Once you hit that 60th decade things are definitely different.

Everything is harder especially getting a good height in arabesque ....and particularly doing a decent penchée.....penchées don't really work unless you can hold your leg at 90 in arabesque as you just cannot get a good line if the leg is lower than this. You can do a reasonable arabesque if the leg is between 45 and 90 and the extension is good and arm line good etc.

 

Jumping gets more difficult .....to accommodate beats and do things like brisees you need more than a couple of inches off the floor!! 

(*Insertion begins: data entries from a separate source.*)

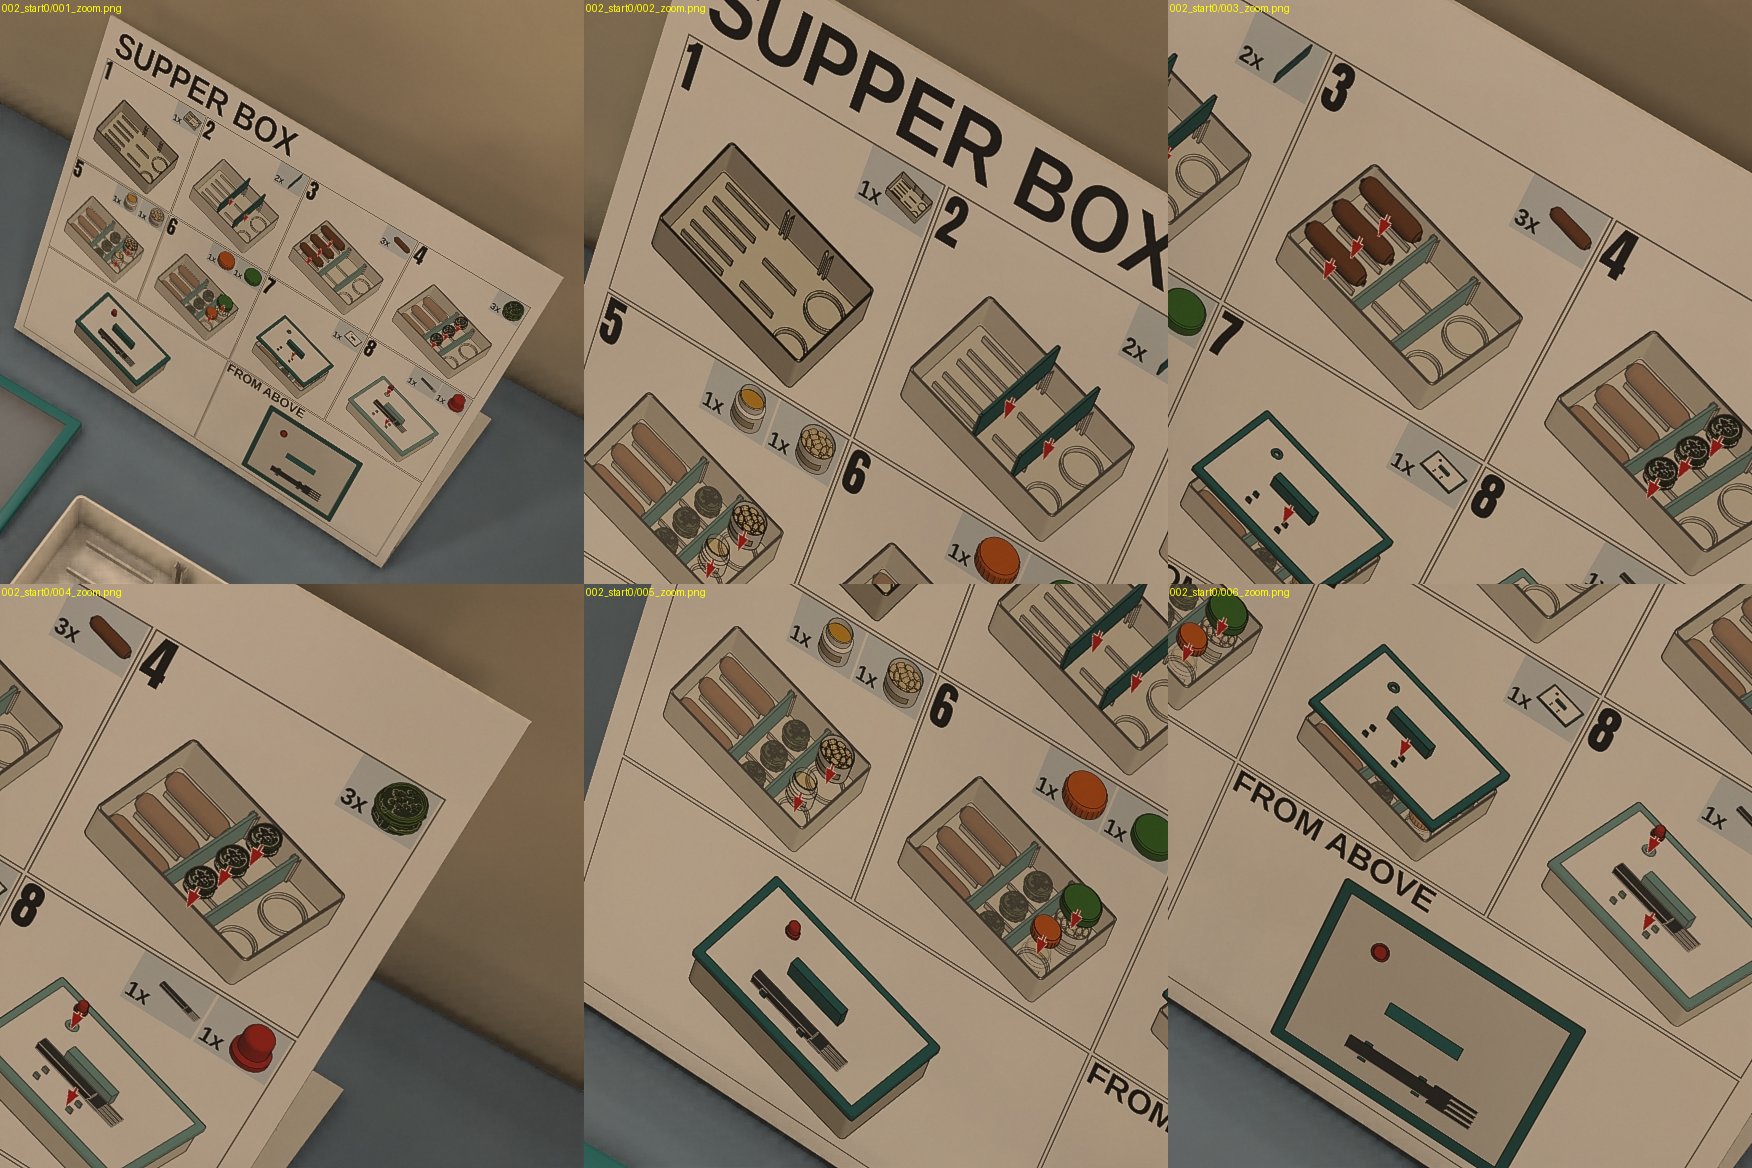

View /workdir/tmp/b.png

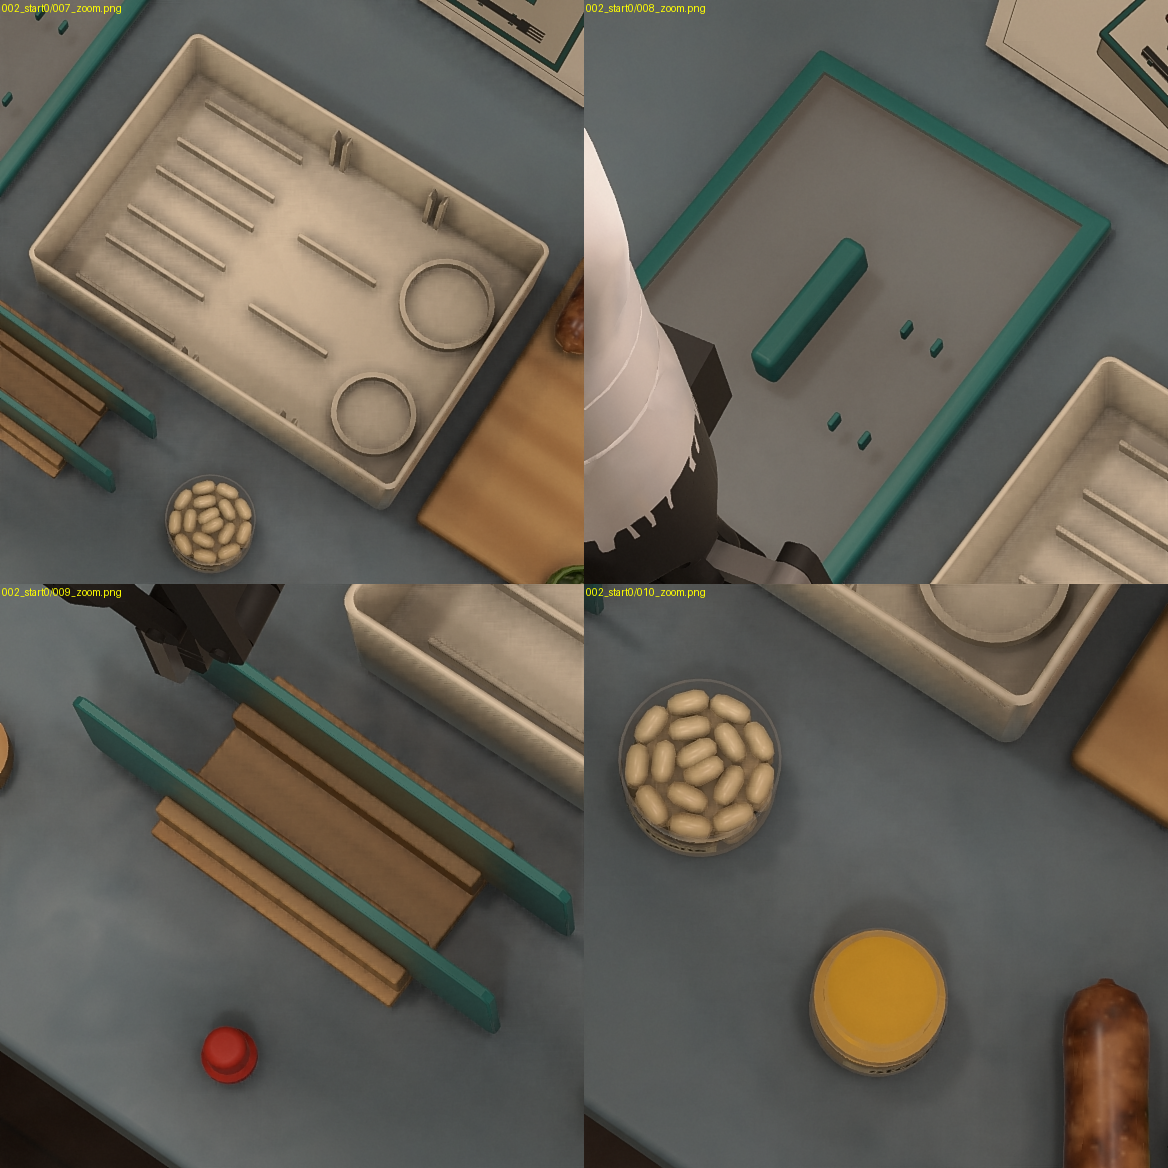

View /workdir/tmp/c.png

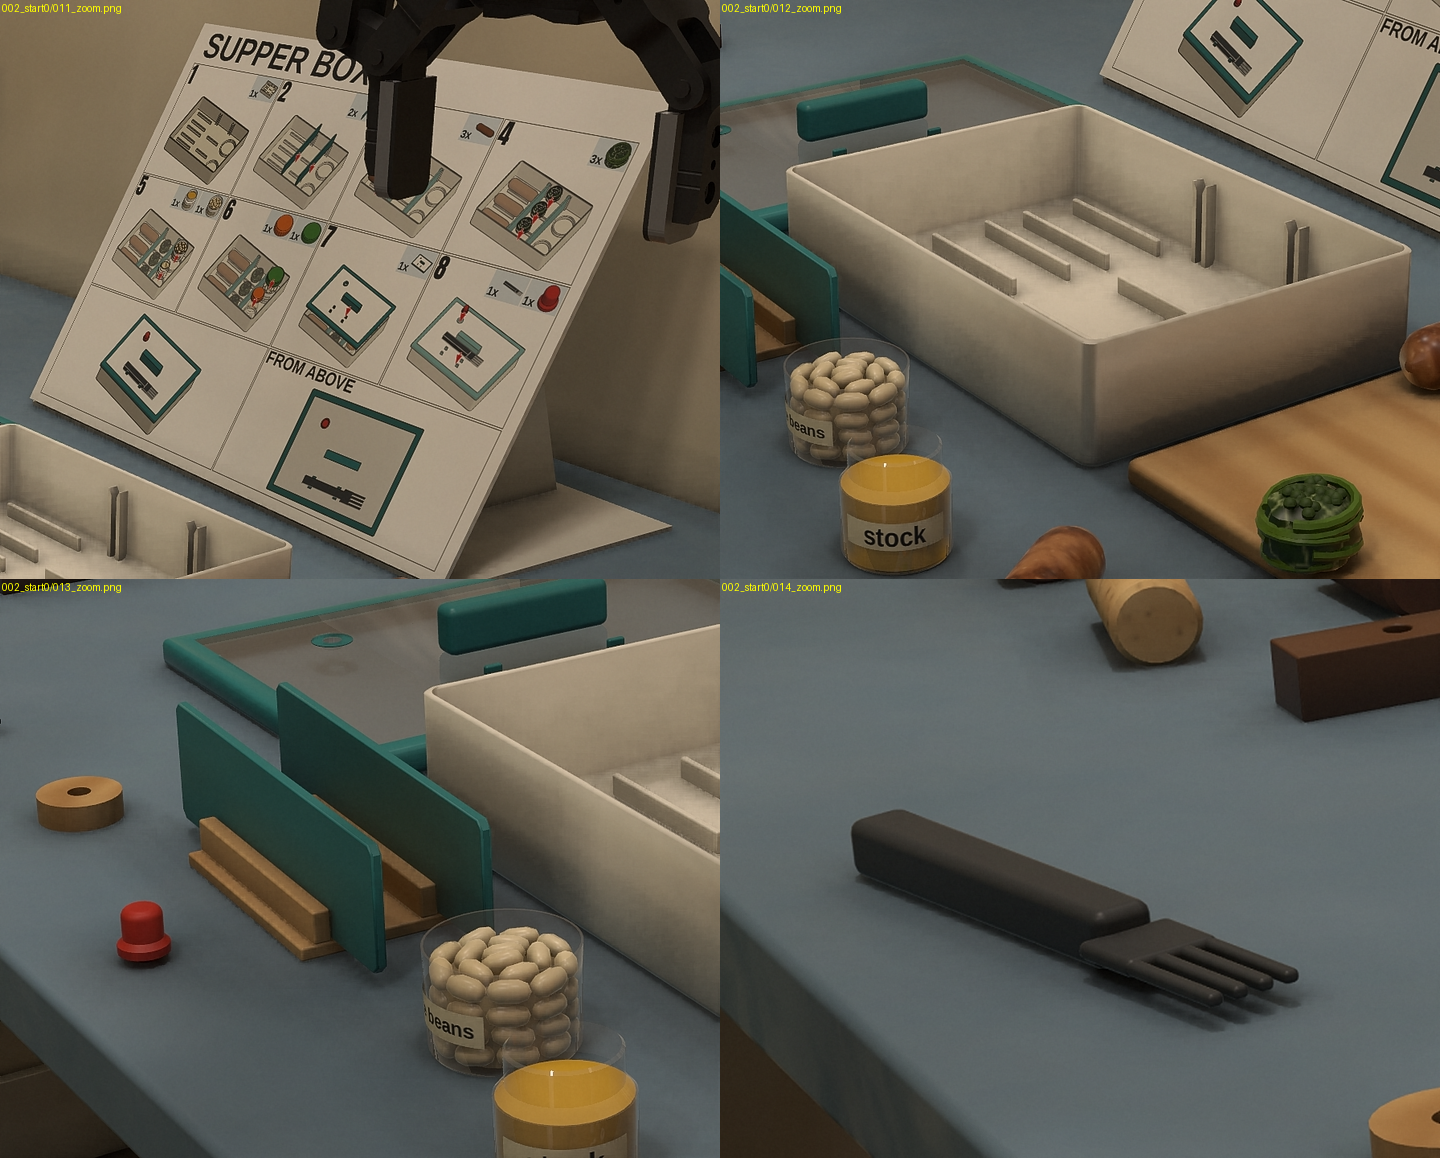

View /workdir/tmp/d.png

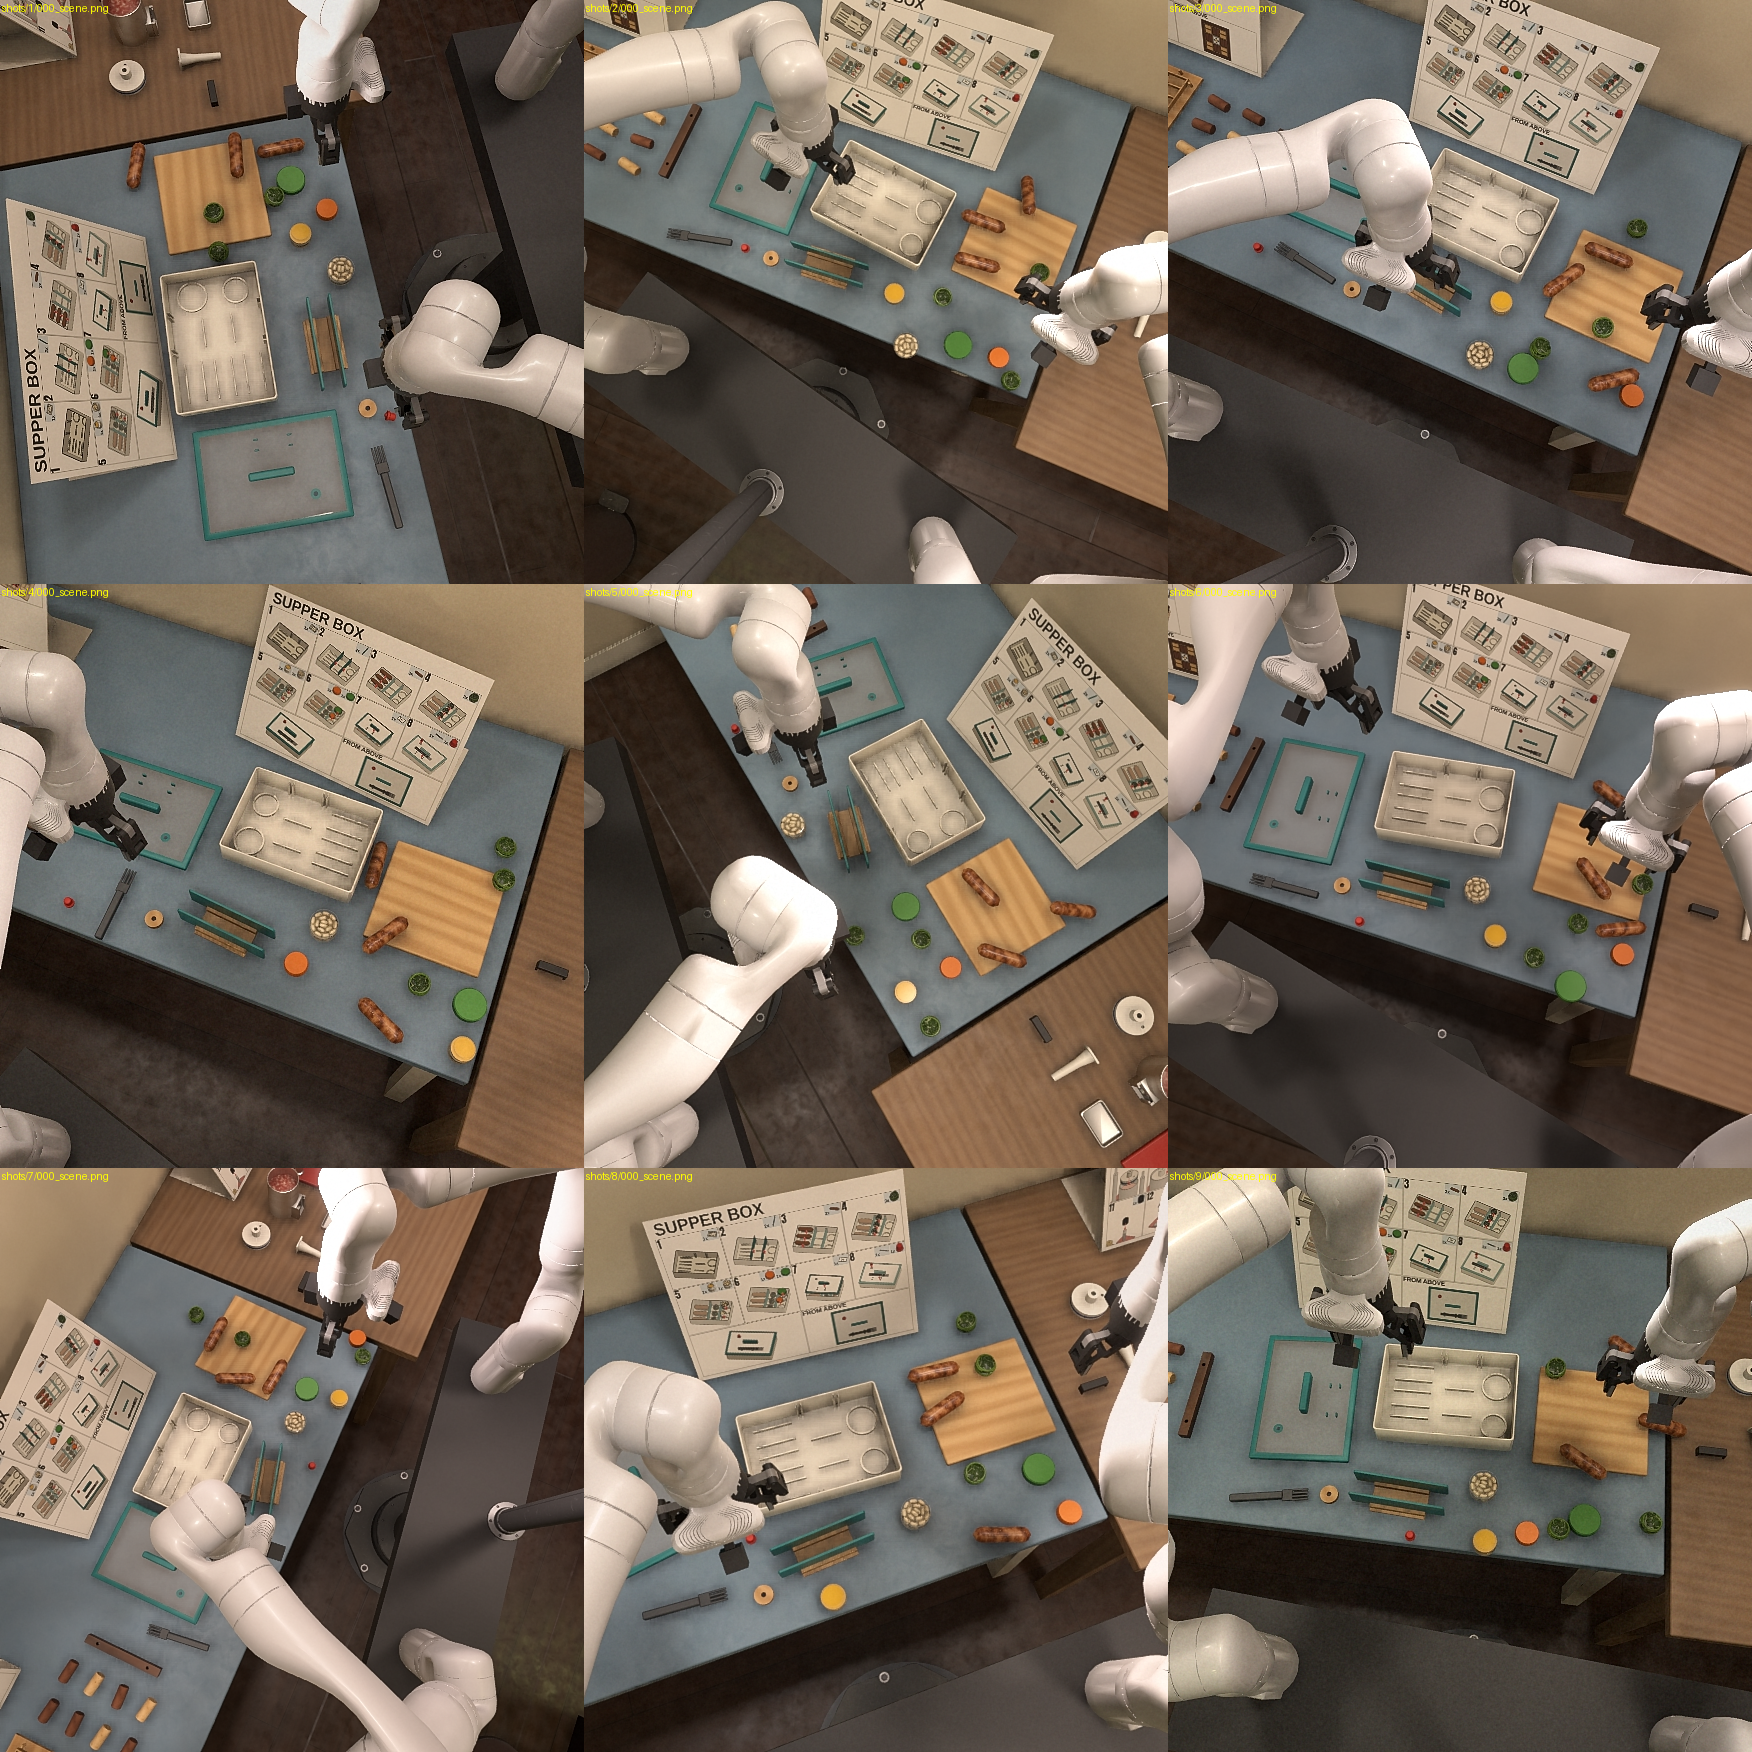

And doing steps like grand jetes en tournant have to be approached with caution because of getting the height but landing on one leg!!

 

Most 60 plus have some degree of age related erosion in hip and knee joints .....it doesn't stop you dancing but you have to monitor yourself more carefully than a younger person.....and remember when in class that some people will be 20/30/40 years younger and you cannot compare to them on the technique level at least (dance quality and musicality are different of course) 

 

I don't know what the marking rules are for much older people taking RAD exams etc. But if they are applied exactly the same way as to a teenager taking the exam then it would of course be much harder for a post 60 year old to get really high marks. A Merit would be their Disticntion I think!! So aiming just for a Pass is okay in that age group if you are attracted to do exams! 

Personally although I came back to ballet at 62 and could have been exam fit by 65 I decided not to go that route in the end because I didn't see that I could get the marks I would have wanted and felt frustrated by that.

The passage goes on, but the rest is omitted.